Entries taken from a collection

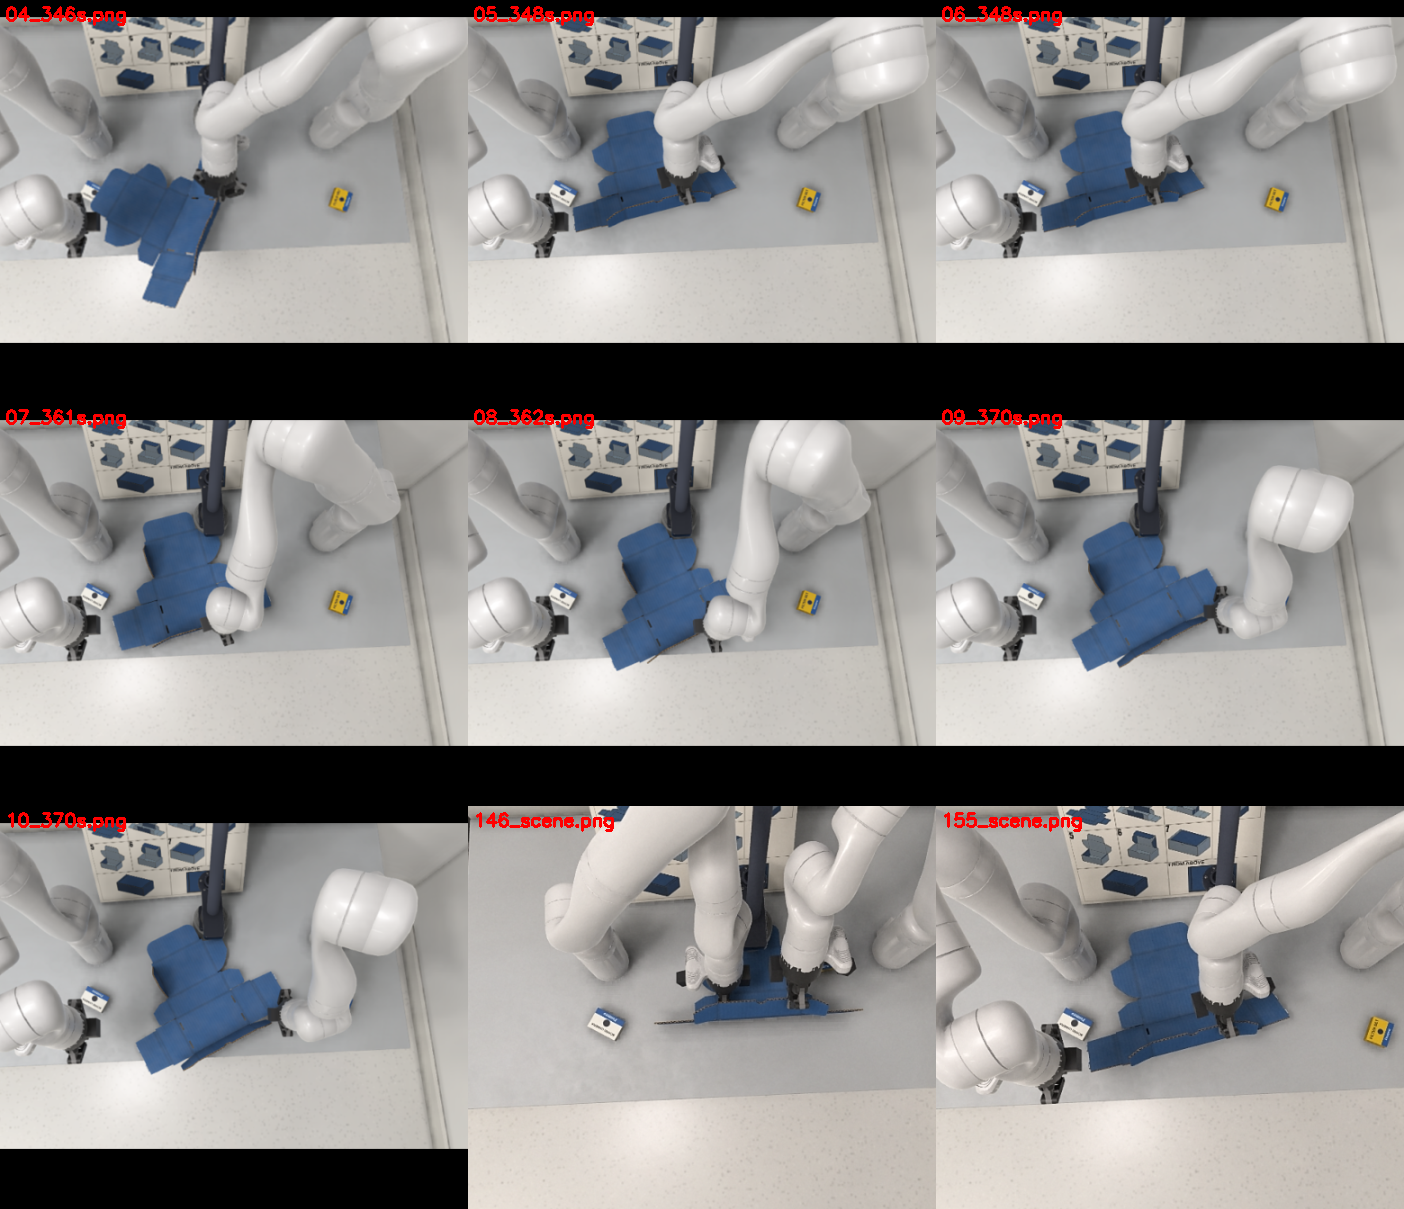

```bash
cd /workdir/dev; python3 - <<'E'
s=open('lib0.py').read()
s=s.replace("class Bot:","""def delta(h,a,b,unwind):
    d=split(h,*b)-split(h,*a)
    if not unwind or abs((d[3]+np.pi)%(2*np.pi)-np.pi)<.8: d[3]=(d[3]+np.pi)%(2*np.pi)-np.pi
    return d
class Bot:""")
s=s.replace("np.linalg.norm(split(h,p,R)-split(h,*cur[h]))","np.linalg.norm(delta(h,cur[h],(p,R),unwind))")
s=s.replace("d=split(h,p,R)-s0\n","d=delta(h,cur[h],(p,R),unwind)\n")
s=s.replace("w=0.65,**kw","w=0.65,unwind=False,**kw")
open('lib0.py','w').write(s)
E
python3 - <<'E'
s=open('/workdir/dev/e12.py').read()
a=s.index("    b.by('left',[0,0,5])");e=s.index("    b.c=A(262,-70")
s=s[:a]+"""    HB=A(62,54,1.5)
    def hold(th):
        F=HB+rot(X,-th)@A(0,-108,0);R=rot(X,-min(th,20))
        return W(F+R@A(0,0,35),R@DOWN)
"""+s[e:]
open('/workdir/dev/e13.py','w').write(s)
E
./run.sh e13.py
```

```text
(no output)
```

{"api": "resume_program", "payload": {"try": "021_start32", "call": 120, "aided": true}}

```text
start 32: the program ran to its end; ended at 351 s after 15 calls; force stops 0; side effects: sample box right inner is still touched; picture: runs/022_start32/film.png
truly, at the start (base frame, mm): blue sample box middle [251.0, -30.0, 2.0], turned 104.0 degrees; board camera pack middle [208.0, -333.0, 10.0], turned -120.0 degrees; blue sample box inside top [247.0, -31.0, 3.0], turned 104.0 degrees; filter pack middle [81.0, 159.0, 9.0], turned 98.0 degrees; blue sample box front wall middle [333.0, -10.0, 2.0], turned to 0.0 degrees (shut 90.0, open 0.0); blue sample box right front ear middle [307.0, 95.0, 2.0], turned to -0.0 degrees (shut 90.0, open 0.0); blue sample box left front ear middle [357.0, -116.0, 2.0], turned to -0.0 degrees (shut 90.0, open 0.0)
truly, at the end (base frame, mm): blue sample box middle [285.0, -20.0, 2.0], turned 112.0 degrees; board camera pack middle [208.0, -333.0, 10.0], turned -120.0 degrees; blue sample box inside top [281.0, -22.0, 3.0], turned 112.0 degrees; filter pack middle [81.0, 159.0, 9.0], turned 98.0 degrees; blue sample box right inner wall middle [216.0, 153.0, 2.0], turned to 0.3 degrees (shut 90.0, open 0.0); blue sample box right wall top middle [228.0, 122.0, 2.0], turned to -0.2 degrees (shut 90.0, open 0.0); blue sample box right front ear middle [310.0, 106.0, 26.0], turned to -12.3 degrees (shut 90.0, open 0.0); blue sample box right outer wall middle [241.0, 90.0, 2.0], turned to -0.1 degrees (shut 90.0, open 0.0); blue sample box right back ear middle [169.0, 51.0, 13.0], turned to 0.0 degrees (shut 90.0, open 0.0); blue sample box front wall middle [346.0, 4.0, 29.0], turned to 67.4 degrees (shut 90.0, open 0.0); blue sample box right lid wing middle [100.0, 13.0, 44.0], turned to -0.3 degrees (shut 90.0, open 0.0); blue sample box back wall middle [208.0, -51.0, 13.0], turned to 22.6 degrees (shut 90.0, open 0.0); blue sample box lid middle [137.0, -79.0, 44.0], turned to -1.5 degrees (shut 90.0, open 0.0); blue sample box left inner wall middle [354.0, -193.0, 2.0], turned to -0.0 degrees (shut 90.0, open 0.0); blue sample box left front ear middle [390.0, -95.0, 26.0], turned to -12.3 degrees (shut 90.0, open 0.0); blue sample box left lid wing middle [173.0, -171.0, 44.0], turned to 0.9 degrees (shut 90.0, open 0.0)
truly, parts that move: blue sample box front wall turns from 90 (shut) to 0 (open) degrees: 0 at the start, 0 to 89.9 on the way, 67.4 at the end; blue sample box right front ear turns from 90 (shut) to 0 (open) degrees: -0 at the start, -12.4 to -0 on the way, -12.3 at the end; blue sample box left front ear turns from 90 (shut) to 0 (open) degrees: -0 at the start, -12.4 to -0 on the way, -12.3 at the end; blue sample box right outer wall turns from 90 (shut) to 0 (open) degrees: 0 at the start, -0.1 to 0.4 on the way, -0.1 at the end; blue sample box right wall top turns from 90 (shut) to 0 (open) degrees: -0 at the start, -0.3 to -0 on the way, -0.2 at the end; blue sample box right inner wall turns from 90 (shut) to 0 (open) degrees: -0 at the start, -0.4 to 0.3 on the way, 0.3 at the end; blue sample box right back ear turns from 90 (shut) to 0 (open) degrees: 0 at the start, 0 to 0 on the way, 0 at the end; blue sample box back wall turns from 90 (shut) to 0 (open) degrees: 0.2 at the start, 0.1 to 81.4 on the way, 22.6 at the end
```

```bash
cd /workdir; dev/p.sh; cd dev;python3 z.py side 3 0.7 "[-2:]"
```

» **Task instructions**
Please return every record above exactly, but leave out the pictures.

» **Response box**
```bash
cd /workdir/dev; python3 - <<'E'
s=open('lib0.py').read()
s=s.replace("class Bot:","""def delta(h,a,b,unwind):
    d=split(h,*b)-split(h,*a)
    if not unwind or abs((d[3]+np.pi)%(2*np.pi)-np.pi)<.8: d[3]=(d[3]+np.pi)%(2*np.pi)-np.pi
    return d
class Bot:""")
s=s.replace("np.linalg.norm(split(h,p,R)-split(h,*cur[h]))","np.linalg.norm(delta(h,cur[h],(p,R),unwind))")
s=s.replace("d=split(h,p,R)-s0\n","d=delta(h,cur[h],(p,R),unwind)\n")
s=s.replace("w=0.65,**kw","w=0.65,unwind=False,**kw")
open('lib0.py','w').write(s)
E
python3 - <<'E'
s=open('/workdir/dev/e12.py').read()
a=s.index("    b.by('left',[0,0,5])");e=s.index("    b.c=A(262,-70")
s=s[:a]+"""    HB=A(62,54,1.5)
    def hold(th):
        F=HB+rot(X,-th)@A(0,-108,0);R=rot(X,-min(th,20))
        return W(F+R@A(0,0,35),R@DOWN)
"""+s[e:]
open('/workdir/dev/e13.py','w').write(s)
E
./run.sh e13.py
```

```text
(no output)
```

{"api": "resume_program", "payload": {"try": "021_start32", "call": 120, "aided": true}}

```text
start 32: the program ran to its end; ended at 351 s after 15 calls; force stops 0; side effects: sample box right inner is still touched; picture: runs/022_start32/film.png
truly, at the start (base frame, mm): blue sample box middle [251.0, -30.0, 2.0], turned 104.0 degrees; board camera pack middle [208.0, -333.0, 10.0], turned -120.0 degrees; blue sample box inside top [247.0, -31.0, 3.0], turned 104.0 degrees; filter pack middle [81.0, 159.0, 9.0], turned 98.0 degrees; blue sample box front wall middle [333.0, -10.0, 2.0], turned to 0.0 degrees (shut 90.0, open 0.0); blue sample box right front ear middle [307.0, 95.0, 2.0], turned to -0.0 degrees (shut 90.0, open 0.0); blue sample box left front ear middle [357.0, -116.0, 2.0], turned to -0.0 degrees (shut 90.0, open 0.0)
truly, at the end (base frame, mm): blue sample box middle [285.0, -20.0, 2.0], turned 112.0 degrees; board camera pack middle [208.0, -333.0, 10.0], turned -120.0 degrees; blue sample box inside top [281.0, -22.0, 3.0], turned 112.0 degrees; filter pack middle [81.0, 159.0, 9.0], turned 98.0 degrees; blue sample box right inner wall middle [216.0, 153.0, 2.0], turned to 0.3 degrees (shut 90.0, open 0.0); blue sample box right wall top middle [228.0, 122.0, 2.0], turned to -0.2 degrees (shut 90.0, open 0.0); blue sample box right front ear middle [310.0, 106.0, 26.0], turned to -12.3 degrees (shut 90.0, open 0.0); blue sample box right outer wall middle [241.0, 90.0, 2.0], turned to -0.1 degrees (shut 90.0, open 0.0); blue sample box right back ear middle [169.0, 51.0, 13.0], turned to 0.0 degrees (shut 90.0, open 0.0); blue sample box front wall middle [346.0, 4.0, 29.0], turned to 67.4 degrees (shut 90.0, open 0.0); blue sample box right lid wing middle [100.0, 13.0, 44.0], turned to -0.3 degrees (shut 90.0, open 0.0); blue sample box back wall middle [208.0, -51.0, 13.0], turned to 22.6 degrees (shut 90.0, open 0.0); blue sample box lid middle [137.0, -79.0, 44.0], turned to -1.5 degrees (shut 90.0, open 0.0); blue sample box left inner wall middle [354.0, -193.0, 2.0], turned to -0.0 degrees (shut 90.0, open 0.0); blue sample box left front ear middle [390.0, -95.0, 26.0], turned to -12.3 degrees (shut 90.0, open 0.0); blue sample box left lid wing middle [173.0, -171.0, 44.0], turned to 0.9 degrees (shut 90.0, open 0.0)
truly, parts that move: blue sample box front wall turns from 90 (shut) to 0 (open) degrees: 0 at the start, 0 to 89.9 on the way, 67.4 at the end; blue sample box right front ear turns from 90 (shut) to 0 (open) degrees: -0 at the start, -12.4 to -0 on the way, -12.3 at the end; blue sample box left front ear turns from 90 (shut) to 0 (open) degrees: -0 at the start, -12.4 to -0 on the way, -12.3 at the end; blue sample box right outer wall turns from 90 (shut) to 0 (open) degrees: 0 at the start, -0.1 to 0.4 on the way, -0.1 at the end; blue sample box right wall top turns from 90 (shut) to 0 (open) degrees: -0 at the start, -0.3 to -0 on the way, -0.2 at the end; blue sample box right inner wall turns from 90 (shut) to 0 (open) degrees: -0 at the start, -0.4 to 0.3 on the way, 0.3 at the end; blue sample box right back ear turns from 90 (shut) to 0 (open) degrees: 0 at the start, 0 to 0 on the way, 0 at the end; blue sample box back wall turns from 90 (shut) to 0 (open) degrees: 0.2 at the start, 0.1 to 81.4 on the way, 22.6 at the end
```

```bash
cd /workdir; dev/p.sh; cd dev;python3 z.py side 3 0.7 "[-2:]"
```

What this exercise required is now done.